Por: Uriel Ortiz Soto

“Mariamulata” o corrupción

De la pureza del sufragio depende la pulcritud de la Administración Pública y los Actos Administrativos que dicte el funcionario elegido.

El Pueblo de Cartagena no puede permitir que por marrullas politiqueras de los caciques de siempre, se vaya a frustrar todo un proceso de transparencia y pulcritud administrativa que con valor y altruismo a iniciado la nueva administración de la doctora Judith Pinedo.

Después de conocer el fallo proferido por el Tribunal Administrativo de Bolívar, sobre las presuntas inhabilidades que pueda tener la elección de la doctora Judith Pinedo (conocida) cariñosamente por sus coterráneos  como “Mariamulata”, elegida alcaldesa de Cartagena en las elecciones del 2007, es preocupante leer y escuchar todo lo que ha salido a la luz pública y de las cuales los medios de comunicación: locales, regionales y nacionales se han encargado de divulgar en los últimos días.


Valdría la pena que las instancias superiores de lo Contencioso Administrativo, la Fiscalía, Procuraduría y demás organismos de control revisarán minuciosamente este fallo, que según destacados juristas expertos en el tema, no es más que el producto y el resultado del accionar de los agentes de la corrupción, quienes venían usufructuando la administración desde los inicios de la elección popular de alcaldes.

En los tres últimos períodos que antecedieron a la doctora Judith Pinedo, la Ciudad Heroica, estuvo gobernada por el señor Nicolás Curi Vergara, muy conocido de autos en los Estrados Judiciales por el pésimo manejo de las finanzas y decenas de casos de corrupción administrativa, que con solo asomar las narices a las puertas de la Alcaldía en tan nefastas épocas, se percibía un ambiente malsano y enrarecido muy propios de los recovecos de la corrupción.

Lo intolerable es que, Concejales, Diputados, Representantes y Senadores del Departamento de Bolívar, y los organismos de Control, municipal y departamental, no se hubieran dado cuenta de semejante debacle en los años en que el señor Nicolás Curi Vergara estuvo manejando como feudo propio los destinos de la Ciudad Heroica Patrimonio de la Humanidad y patrimonio de todos los colombianos.

En los seis meses de gobierno que lleva la doctora Pinedo, se han descubierto una serie de chanchullos y peculados, que están, tan a la luz pública, que solo bastaría  un juez de la república, con el habito de la honestidad y pulcritud, que asuma una ligera investigación y de acuerdo a como están las cosas proceda de conformidad con las normas legales vigentes.

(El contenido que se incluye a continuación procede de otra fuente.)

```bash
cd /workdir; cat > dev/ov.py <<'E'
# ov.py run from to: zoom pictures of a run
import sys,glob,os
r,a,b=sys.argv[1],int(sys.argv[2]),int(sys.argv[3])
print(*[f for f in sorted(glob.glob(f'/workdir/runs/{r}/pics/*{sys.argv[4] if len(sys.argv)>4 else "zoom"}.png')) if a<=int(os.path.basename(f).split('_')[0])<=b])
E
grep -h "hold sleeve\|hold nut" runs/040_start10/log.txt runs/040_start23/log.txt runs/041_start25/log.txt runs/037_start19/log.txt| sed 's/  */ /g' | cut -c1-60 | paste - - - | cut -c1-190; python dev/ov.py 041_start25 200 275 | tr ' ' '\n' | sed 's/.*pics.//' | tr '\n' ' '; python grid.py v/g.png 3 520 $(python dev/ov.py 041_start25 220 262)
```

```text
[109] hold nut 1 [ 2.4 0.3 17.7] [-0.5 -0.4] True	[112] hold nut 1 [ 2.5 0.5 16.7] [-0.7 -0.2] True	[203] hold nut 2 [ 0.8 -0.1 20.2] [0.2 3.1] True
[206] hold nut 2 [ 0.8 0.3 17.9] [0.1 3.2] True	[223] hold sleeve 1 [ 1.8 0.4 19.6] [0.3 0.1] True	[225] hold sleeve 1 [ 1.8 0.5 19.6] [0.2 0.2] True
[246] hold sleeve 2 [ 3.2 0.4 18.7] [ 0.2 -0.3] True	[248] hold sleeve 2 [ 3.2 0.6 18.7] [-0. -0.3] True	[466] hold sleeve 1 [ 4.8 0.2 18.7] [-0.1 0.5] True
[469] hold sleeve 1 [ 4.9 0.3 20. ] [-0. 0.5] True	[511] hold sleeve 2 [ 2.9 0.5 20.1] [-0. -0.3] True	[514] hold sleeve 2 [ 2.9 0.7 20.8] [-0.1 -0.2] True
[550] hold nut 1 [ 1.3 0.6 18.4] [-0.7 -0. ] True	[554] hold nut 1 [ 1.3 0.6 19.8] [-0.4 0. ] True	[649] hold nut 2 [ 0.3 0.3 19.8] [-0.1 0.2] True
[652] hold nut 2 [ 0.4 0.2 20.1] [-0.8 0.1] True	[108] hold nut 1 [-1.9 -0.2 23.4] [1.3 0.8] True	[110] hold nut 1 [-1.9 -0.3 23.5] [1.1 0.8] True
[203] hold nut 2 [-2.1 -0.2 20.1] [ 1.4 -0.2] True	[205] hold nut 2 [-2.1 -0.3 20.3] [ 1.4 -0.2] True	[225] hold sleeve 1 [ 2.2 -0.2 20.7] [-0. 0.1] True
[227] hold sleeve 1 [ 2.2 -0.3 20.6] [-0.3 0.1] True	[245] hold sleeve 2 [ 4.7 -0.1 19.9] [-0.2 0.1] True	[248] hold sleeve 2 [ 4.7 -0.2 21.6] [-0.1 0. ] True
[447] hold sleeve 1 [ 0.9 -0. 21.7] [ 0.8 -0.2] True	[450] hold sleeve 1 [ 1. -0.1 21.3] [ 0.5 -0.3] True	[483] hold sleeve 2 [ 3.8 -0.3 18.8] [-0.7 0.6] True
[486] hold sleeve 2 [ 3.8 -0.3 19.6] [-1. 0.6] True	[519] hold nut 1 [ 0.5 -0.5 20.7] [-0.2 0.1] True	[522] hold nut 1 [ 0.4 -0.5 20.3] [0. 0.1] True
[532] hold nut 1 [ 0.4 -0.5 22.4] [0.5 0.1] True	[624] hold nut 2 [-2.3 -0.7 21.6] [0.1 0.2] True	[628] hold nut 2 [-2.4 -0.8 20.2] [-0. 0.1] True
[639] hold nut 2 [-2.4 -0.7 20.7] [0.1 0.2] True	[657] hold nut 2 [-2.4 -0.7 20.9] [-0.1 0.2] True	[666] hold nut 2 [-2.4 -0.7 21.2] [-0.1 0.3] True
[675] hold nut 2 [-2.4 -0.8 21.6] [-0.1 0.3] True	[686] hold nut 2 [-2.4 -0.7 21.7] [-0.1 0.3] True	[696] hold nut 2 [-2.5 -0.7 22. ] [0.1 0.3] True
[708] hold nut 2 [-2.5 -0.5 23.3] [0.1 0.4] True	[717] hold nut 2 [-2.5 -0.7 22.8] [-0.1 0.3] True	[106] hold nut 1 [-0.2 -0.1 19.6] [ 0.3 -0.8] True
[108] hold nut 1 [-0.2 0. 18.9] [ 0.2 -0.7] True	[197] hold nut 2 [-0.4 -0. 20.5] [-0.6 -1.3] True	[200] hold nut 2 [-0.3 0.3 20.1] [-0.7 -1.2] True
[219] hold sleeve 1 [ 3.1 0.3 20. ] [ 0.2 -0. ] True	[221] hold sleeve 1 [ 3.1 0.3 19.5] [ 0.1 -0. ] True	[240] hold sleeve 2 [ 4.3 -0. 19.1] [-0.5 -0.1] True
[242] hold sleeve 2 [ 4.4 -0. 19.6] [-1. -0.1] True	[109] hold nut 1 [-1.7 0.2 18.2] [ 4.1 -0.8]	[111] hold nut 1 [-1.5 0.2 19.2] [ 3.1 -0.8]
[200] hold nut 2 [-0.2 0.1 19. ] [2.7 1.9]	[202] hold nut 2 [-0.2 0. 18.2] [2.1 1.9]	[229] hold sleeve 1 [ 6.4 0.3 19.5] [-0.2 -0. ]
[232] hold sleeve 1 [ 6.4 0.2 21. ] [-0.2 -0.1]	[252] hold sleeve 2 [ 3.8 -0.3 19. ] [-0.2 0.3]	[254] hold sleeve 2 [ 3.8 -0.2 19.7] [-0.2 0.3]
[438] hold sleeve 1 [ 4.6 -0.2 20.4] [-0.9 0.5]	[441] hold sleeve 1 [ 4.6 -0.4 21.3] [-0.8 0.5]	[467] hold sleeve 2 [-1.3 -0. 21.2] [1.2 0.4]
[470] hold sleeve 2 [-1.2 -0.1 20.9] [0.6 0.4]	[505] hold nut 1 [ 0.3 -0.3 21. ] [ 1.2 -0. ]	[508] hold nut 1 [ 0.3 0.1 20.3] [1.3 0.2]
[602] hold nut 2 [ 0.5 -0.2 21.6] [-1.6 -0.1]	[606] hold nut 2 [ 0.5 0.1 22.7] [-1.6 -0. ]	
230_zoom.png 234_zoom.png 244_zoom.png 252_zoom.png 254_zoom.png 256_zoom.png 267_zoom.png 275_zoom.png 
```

No  cabe en cabeza de nadie que un alcalde saliente celebre contratos tres días antes del vencimiento de su mandato. En pocas palabras la ciudad de Cartagena, se encuentra en la ruina, con un déficit presupuestal altísimo y con muchas posibilidades de colapsar administrativamente si no se adoptan con urgencias los correctivos necesarios.

No solamente los Cartageneros, sino los, Colombianos, deberíamos iniciar desde ya una gran cruzada nacional, con el objeto de crear conciencia y dar pleno respaldo a la doctora Judith Pinedo, para que continúe en su cargo y no vaya a permitir el paso a quienes tienen postrada y liquidada la ciudad heroica desde hace varias décadas. No debemos olvidar que 117.000 Cartageneros votaron masivamente por el cambio.

El candidato que pretendió imponer el cacique de siempre fue derrotado estruendosamente con una diferencia de 50.000 mil votos. Pretender que se le vaya a anular la elección porque su esposo ocupó un cargo que no tiene jurisdicción y mando y menos manejo presupuestal, es doctrina jurídica traída de los cabellos y meritoria  para investigar la conducta del magistrado que profirió tan vergonzoso y arbitrario fallo.